Отцом Каменева был Борис Иванович Розенфельд, еврей по рождению, принявший православие. С переходом в «титульное вероисповедание» Российской империи он, соответственно, получил и все права ее гражданина, в том числе и право на свободное обучение в столичных высших учебных заведениях (для получения высшего образования молодежь иудейского вероисповедания ограничивали за пределами черты оседлости пятипроцентной нормой, а в обеих столицах — вообще только трехпроцентной).
Борис Розенфельд окончил весьма престижный Петербургский технологический институт. По некоторым сведениям, он был однокурсником народовольца Игнатия Гриневицкого, бросившего 1 марта 1881 года под ноги царю Александру II и убившего ею и его, и себя, и тоже посещал радикальные студенческие кружки. Вроде бы в этой, как бы сейчас сказали, «тусовке» Борис Розенфельд познакомился и со своей будущей женой — слушательницей Бестужевских высших курсов в Петербурге, названных так по имени их учредителя и первого директора историка Константина Бестужева-Рюмина. Открытые в 1878 году, курсы были известны тем, что на них записывали не только мужчин, но и женщин. Слушательниц называли «бестужевками». Они поженились и переехали в Москву. Борис работал машинистом на Московско-Курской железной дороге, его супруга — давала частные уроки. Вообще-то машинист — странное занятие для выпускника престижной «техноложки». Что-то, вероятно, заставило его взяться за эту работу. Может быть, нужда, а может быть, и желание «уйти в тень» после того, как его однокурсник убил царя и среди студентов начали проводить «чистки» и брать их «на карандаш».
Потом, когда молодого революционера Льва Розенфельда задерживала полиция, он, отвечая на вопрос о своей национальности, неизменно отвечал, что является русским. Что, в общем-то, так и было. Формально его семью можно назвать смешанной — отец еврей-выкрест, мать — русская, но фактически он рос в атмосфере русской культуры и образа жизни, свойственного для русской интеллигенции.
Его отец был горячим почитателем Льва Толстого и, по одной из версий, назвал своего старшего сына именно в его честь. В семье воспитывались еще трое младших сыновей — Александр (умер от тифа в 1905 году), Николай (расстрелян вскоре после казни самого Каменева) и Евгений (его судьба точно не известна, но, скорее всего, он тоже погиб в годы Большого террора).
В конце 80-х годов XIX века их семья переехала из Москвы в провинциальную глухомань — на станцию Ландварово недалеко от Вильны[72]

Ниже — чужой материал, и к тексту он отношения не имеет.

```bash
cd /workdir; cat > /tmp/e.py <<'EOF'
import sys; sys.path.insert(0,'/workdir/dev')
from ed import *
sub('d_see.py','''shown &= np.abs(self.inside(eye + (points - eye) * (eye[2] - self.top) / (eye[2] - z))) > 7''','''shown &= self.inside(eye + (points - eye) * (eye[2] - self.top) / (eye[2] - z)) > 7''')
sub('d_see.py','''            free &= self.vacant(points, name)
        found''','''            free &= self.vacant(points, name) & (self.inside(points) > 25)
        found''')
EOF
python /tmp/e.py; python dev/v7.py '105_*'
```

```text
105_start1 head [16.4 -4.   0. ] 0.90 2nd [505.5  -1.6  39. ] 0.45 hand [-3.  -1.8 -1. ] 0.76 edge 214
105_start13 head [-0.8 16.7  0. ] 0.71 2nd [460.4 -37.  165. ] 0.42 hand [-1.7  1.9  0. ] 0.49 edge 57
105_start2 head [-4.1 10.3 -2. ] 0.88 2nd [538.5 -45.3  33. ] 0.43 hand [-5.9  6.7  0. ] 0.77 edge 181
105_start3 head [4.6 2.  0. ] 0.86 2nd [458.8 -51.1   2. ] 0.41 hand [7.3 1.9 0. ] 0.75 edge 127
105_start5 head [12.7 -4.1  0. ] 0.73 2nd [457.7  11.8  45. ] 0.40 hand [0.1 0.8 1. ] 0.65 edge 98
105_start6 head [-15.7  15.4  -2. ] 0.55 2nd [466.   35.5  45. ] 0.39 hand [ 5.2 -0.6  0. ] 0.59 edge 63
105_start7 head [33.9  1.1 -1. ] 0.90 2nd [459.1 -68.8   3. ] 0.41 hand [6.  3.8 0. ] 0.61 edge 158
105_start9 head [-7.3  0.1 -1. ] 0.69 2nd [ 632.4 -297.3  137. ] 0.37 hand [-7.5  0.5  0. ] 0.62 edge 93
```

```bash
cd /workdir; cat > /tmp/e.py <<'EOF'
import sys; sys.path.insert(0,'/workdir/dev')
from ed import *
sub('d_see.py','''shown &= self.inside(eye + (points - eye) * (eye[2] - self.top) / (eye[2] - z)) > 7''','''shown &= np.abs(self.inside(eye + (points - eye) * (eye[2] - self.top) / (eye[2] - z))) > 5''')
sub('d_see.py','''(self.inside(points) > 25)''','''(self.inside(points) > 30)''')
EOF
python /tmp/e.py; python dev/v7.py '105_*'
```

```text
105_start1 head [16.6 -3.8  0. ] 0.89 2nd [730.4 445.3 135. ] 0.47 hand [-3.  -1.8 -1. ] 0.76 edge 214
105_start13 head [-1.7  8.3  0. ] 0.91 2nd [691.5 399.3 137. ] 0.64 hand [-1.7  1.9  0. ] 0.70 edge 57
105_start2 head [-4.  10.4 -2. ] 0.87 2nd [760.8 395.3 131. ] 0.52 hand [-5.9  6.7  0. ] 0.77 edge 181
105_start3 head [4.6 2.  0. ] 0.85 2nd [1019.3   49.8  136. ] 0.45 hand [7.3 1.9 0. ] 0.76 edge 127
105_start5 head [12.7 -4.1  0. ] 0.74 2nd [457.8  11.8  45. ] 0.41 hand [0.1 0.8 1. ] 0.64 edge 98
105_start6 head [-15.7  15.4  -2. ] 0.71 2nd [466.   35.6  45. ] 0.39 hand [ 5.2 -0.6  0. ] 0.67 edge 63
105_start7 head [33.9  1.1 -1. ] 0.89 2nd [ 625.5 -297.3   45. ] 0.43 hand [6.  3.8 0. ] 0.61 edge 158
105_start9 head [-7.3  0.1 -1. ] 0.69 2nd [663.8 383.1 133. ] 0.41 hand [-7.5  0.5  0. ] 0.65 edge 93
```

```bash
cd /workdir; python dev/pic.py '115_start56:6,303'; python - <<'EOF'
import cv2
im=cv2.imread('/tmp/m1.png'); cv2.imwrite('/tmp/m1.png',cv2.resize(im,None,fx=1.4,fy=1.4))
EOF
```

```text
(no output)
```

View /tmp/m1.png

. Там Борис Розенфельд получил место главного инженера в Акционерном обществе Ландваровского проволочно-гвоздильного завода братьев Фрумкиных. Причина переезда тоже не очень понятна. Скорее всего, он объяснялся стремлением отца будущего Каменева сделать карьеру — все-таки главный инженер, хотя и в провинции.В Ландварове Лева Розенфельд провел детство. Его друзьями были дети рабочих. Даже когда он был определен во 2-ю Виленскую гимназию, то, приезжая на каникулы, и по желанию отца, и по «собственному хотению» работал в столярной и слесарной мастерских завода.
В 1896 году Борис Розенфельд получил назначение на Закавказские железные дороги в Тифлис, куда и переехал со всей семьей. Он занимался перевозками нефти и нефтепродуктов и вскоре превратился в весьма состоятельного и уважаемого человека. В 1904 году его доход составлял, например, шесть тысяч рублей в год. Семья жила в собственном доме, старшие дети посещали гимназию.
Льва Розенфельда больше интересовали в гимназии гуманитарные науки. А вот занятия по Закону Божьему он прогуливал (впрочем, рассказы об этом относятся уже к советскому времени). Был в гимназии и литературный кружок, в котором в начале XX века начали почитывать и нелегальные марксистские сочинения.
В 1901 году Лев окончил гимназию. Он собирался поступать в университет, но из гимназии был выпущен с плохим баллом по поведению (после революции утверждалось, что как раз за участие в революционных кружках), а с ним университетское обучение было практически невозможным. Отец хлопотал за него у министра народного просвещения Николая Боголепова, и тот разрешил Льву поступить на юридический факультет Московского университета. В том же 1901 году он уехал в Москву.
В Москве Лев Розенфельд снял комнату вблизи Арбата. До университета на Моховой ему можно было ходить пешком. Но похоже, что лекции и семинары для него быстро ушли на второй план.
В студенческой среде тогда чувствовалось явное недовольство существующими порядками. И не только общими, но и более частными, которые касались именно студентов. Еще со времен Александра III правительство повело решительное наступление на их права и привилегии. Император — и во многом справедливо — считал, что именно студенчество является тем «физиологическим раствором», в котором в России вызревают радикально-революционные идеи. В первые годы правления Николая II этот курс, в принципе, сохранялся.